GAO reviewed the corrective action process used by the Food and Nutrition Service (FNS) to encourage states to solve Food Stamp Program problems.

Recommendations

Recommendations for Executive Action

Agency Affected Recommendation Status
Department of Agriculture The Secretary of Agriculture should direct the Administrator, FNS, to revise FNS regulations to expand the definition of what constitutes a major program weakness that must be included in state corrective action plans. Dollar losses or the percent of affected cases could be a better benchmark in some situations than the number or percent of project areas involved, which is the present criterion.
Closed – Implemented
This recommendation should be closed.
Department of Agriculture The Secretary of Agriculture should direct the Administrator, FNS, to notify FNS regional offices and states that corrective action plans should be comprehensive. All major problems should be included in the plans, and proposed solutions should be sufficient to eliminate or substantially reduce the identified problems. Target dates for initiating and completing planned actions should reflect the relative priority for solving each problem.
Closed – Implemented
FNS published final rules in the February 4, 1987, Federal Register that addressed the corrective action plans and require that such plans be comprehensive and address all identified deficiencies.
Department of Agriculture The Secretary of Agriculture should direct the Administrator, FNS, to obtain and review all state management evaluation reports and the states' analysis of those reports to ensure that states do not omit major problems from their corrective action plans.
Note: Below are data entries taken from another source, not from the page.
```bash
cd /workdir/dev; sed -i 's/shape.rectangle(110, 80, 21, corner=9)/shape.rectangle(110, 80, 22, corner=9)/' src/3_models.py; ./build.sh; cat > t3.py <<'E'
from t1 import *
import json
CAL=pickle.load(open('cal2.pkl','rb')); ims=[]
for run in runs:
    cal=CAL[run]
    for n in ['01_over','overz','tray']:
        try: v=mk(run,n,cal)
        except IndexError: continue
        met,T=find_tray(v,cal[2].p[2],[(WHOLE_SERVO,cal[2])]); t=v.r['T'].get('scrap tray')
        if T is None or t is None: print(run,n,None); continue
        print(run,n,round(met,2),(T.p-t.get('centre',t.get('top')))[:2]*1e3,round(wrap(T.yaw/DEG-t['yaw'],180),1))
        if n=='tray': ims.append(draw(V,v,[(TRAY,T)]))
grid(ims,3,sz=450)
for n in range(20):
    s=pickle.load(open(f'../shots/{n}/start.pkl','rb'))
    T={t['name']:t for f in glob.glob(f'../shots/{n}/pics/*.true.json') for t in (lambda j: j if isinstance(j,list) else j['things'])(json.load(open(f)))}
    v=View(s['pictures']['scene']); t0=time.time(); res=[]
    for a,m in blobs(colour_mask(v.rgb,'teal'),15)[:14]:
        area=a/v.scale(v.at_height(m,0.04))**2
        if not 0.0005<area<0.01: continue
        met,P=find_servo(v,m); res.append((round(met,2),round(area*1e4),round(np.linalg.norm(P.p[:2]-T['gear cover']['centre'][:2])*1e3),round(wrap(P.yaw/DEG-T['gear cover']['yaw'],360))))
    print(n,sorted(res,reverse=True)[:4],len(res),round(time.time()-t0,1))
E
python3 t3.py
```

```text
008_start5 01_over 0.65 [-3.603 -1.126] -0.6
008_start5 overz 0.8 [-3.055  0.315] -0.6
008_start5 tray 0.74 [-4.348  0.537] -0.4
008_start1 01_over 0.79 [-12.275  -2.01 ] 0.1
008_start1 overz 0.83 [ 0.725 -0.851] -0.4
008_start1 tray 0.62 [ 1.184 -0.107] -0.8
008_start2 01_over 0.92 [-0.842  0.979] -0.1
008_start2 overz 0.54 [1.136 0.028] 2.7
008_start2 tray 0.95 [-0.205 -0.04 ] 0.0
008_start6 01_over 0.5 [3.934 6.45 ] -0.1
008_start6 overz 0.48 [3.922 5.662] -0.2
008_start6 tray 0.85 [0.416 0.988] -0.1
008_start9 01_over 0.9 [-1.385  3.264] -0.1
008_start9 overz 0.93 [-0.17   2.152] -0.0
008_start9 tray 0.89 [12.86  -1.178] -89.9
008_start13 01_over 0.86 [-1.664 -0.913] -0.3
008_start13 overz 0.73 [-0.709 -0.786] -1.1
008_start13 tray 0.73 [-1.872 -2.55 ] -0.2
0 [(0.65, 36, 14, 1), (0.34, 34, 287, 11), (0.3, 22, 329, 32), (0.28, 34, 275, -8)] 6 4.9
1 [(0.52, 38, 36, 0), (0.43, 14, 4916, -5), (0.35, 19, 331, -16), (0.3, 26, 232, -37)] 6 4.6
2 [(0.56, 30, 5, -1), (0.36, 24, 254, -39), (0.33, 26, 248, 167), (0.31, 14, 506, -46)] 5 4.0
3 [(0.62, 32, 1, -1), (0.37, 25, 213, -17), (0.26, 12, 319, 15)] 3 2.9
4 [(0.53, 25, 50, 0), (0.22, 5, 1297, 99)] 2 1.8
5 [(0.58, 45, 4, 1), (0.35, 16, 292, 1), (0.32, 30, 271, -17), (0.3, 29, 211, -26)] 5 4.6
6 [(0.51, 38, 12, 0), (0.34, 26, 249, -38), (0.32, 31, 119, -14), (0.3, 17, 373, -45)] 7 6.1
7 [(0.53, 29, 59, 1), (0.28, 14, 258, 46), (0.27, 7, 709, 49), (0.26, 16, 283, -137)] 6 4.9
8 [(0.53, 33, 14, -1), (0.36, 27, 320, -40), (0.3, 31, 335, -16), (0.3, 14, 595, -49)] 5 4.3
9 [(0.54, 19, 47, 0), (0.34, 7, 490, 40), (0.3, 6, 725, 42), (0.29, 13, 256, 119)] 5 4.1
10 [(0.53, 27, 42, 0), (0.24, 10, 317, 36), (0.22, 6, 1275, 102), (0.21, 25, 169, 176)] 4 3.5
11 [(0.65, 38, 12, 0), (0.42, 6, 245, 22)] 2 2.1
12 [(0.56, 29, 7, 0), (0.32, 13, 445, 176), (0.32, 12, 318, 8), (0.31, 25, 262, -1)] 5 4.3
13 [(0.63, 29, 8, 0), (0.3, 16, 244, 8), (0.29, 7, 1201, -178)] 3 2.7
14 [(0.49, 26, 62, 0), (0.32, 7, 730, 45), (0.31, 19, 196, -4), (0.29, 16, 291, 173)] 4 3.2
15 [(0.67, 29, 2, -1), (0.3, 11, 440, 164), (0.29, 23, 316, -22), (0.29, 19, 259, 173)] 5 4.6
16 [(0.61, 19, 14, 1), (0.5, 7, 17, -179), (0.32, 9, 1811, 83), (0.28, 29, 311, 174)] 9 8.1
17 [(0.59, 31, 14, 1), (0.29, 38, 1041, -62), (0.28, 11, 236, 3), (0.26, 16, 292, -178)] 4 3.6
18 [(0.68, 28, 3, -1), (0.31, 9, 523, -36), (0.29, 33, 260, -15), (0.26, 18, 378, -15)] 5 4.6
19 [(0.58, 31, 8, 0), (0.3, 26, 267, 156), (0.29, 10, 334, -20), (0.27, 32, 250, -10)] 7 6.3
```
Doing this should ensure that states follow regulation requirements to analyze results of management evaluations to identify problems that should be addressed in state plans.
Closed – Implemented
This recommendation should be closed.
Department of Agriculture The Secretary of Agriculture should direct the Administrator, FNS, to assist states to do the amount and type of analysis of program information needed to develop effective corrective action plans. One option might be to extend the Mid-Atlantic Region's error rate reduction analysis and research system to other FNS regions and to expand that initiative to include the results of management evaluation reviews, as well as quality control reviews.
Closed – Implemented
This recommendation should be closed.
Department of Agriculture The Secretary of Agriculture should direct the Administrator, FNS, to analyze, at the headquarters level, all approved state corrective action plans. Such analyses could give FNS a national perspective on the adequacy of state corrective action plans, offer ideas for further technical assistance, and provide FNS headquarters with the information needed to evaluate and guide regional approval of corrective action plans.
Closed – Implemented
The FNS final rule makes states responsible for implementation of state corrective plans. FNS regional offices provide technical assistance. States are required to update the plans twice a year and submit a revised plan to FNS regional offices. FNS headquarters receives information on completed corrective actions.
Department of Agriculture The Secretary of Agriculture should direct the Administrator, FNS, to notify the states that corrective actions are to be implemented in accordance with approved dates.
Closed – Implemented
FNS regional offices monitor state semiannual correective action plans to verify that states implement corrective actions in accordance with the rule of February 4, 1987.
Department of Agriculture The Secretary of Agriculture should direct the Administrator, FNS, to ensure that states adequately monitor and evaluate corrective actions, as required by FNS regulations. For particularly serious problems, FNS should consider requiring states to send it periodic status reports on actions not yet completed. States not having adequate monitoring and evaluation techniques should be required to include these as problems in their corrective action plans and correct them just as they would any other program problems.
Closed – Implemented
This recommendation should be closed.
Department of Agriculture The Secretary of Agriculture should direct the Administrator, FNS, to develop and issue policy guidance to regions on when to use the formal warning process. The policy guidance should include a list of the most appropriate program problems which FNS believes should be subject to this process.
Closed – Implemented
This recommendation should be closed.
Department of Agriculture The Secretary of Agriculture should direct the Administrator, FNS, to use the formal sanction warning process as needed to improve states' administration of the corrective action process. It could be used to encourage states to develop comprehensive plans, carry them out in an effective and timely manner, and monitor and evaluate progress toward eliminating or substantially reducing major problems.
Closed – Not Implemented
FNS fears that extensive reliance on formal warnings might strain federal and state relations. Therefore, FNS will focus on elminating the deficiencies, providing resources to correct the problem, versus striving to implement a formal warning process.
Department of Agriculture The Secretary of Agriculture should direct the Administrator, FNS, to withhold approval of any state requests for establishing management units for review purposes, which would materially reduce a state's ability to identify statewide problems.
Closed – Implemented
FNS notified each of its regional offices to comply with this recommendation.
Department of Agriculture The Secretary of Agriculture should direct the Administrator, FNS, to revise regulations and manuals to streamline and restructure management evaluation requirements and update review coverage. This guidance should help states target their management evaluations on those program areas needing the most attention while ensuring adequate review coverage and consistent review efforts among the states. FNS should, as part of this revision to regulations and manuals, add any review requirements originating from legislative changes adopted since 1980 when the most recent regulations and handbooks were issued.
Closed – Implemented
FNS revised the regulations which govern management evaluations to streamline the management evaluation requirements, but has not updated the manuals.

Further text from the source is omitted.